На этот раз удача отвернулась от Аргайла. Отец Жан отрицательно покачал головой:
— Сожалею.
— Вы не ведете такие записи?
— Нет. В тех редких случаях, когда к нам обращаются с просьбой воспользоваться архивом, мы просто отдаем ключ от помещения, и все.
— У вас есть каталог имеющихся документов?
Отец Жан улыбнулся:
— В некотором роде, но вряд ли он вас удовлетворит. Он никуда не годится.
— Он даст мне хоть какое-то представление.
— Боюсь, что нет.
— Отчего так?
— Архивом заведовал отец Чарлз, он знал его вдоль и поперек.
— Но отец Чарлз, как я понял, умер.
— О нет, он полон жизни, но ему уже за восемьдесят, и голова у него уже не та, что раньше.
— Он сошел с ума?
— Боюсь, что так. У него бывают просветления, но все реже и реже.
— И он не составил каталог?
— Нет. Мы планировали заняться им, но когда отец Чарлз перенес удар, пришлось отказаться от этой идеи. Без его подсказки нам пришлось бы начинать с нуля. В настоящий момент мы заняты более насущными делами.
— Да, это сильно осложняет мою задачу.

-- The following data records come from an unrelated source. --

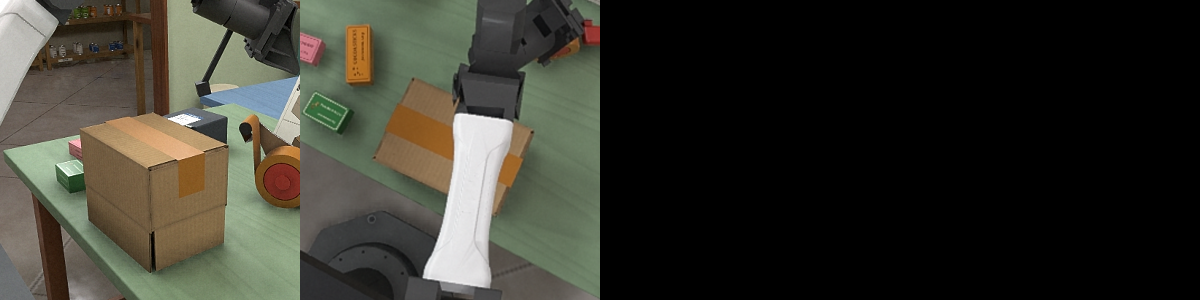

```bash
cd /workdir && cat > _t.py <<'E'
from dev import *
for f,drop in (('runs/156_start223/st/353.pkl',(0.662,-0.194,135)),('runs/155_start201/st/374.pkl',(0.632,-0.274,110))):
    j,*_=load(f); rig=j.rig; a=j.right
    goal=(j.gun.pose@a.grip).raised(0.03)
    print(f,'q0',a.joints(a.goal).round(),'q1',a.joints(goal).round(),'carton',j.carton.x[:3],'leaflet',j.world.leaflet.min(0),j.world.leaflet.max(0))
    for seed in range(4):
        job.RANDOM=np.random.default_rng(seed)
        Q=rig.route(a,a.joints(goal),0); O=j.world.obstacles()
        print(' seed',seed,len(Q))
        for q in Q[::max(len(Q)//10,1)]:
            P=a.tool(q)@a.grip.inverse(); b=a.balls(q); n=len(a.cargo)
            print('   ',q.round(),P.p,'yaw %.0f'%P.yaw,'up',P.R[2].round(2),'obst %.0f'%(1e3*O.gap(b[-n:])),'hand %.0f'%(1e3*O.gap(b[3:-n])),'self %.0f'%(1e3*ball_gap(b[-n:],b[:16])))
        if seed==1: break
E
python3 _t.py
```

А нельзя ли мне с ним повидаться?
— В принципе можно. Только я сейчас не смогу вас к нему проводить. У нас возникли большие проблемы.
— Какого рода?
Отец Жан сокрушенно покачал головой:
— Мы столкнулись с подъемом религиозных чувств у местного населения.
— Вас это не радует?
— Говоря откровенно, я пока не знаю, как к этому отнестись. Наш орден уделяет столько внимания больницам и школам, что братья забыли, что такое истинное религиозное чувство, и не знают, как им быть в такой ситуации. Тем более что вера местных жителей основана, на мой взгляд, на суеверном страхе.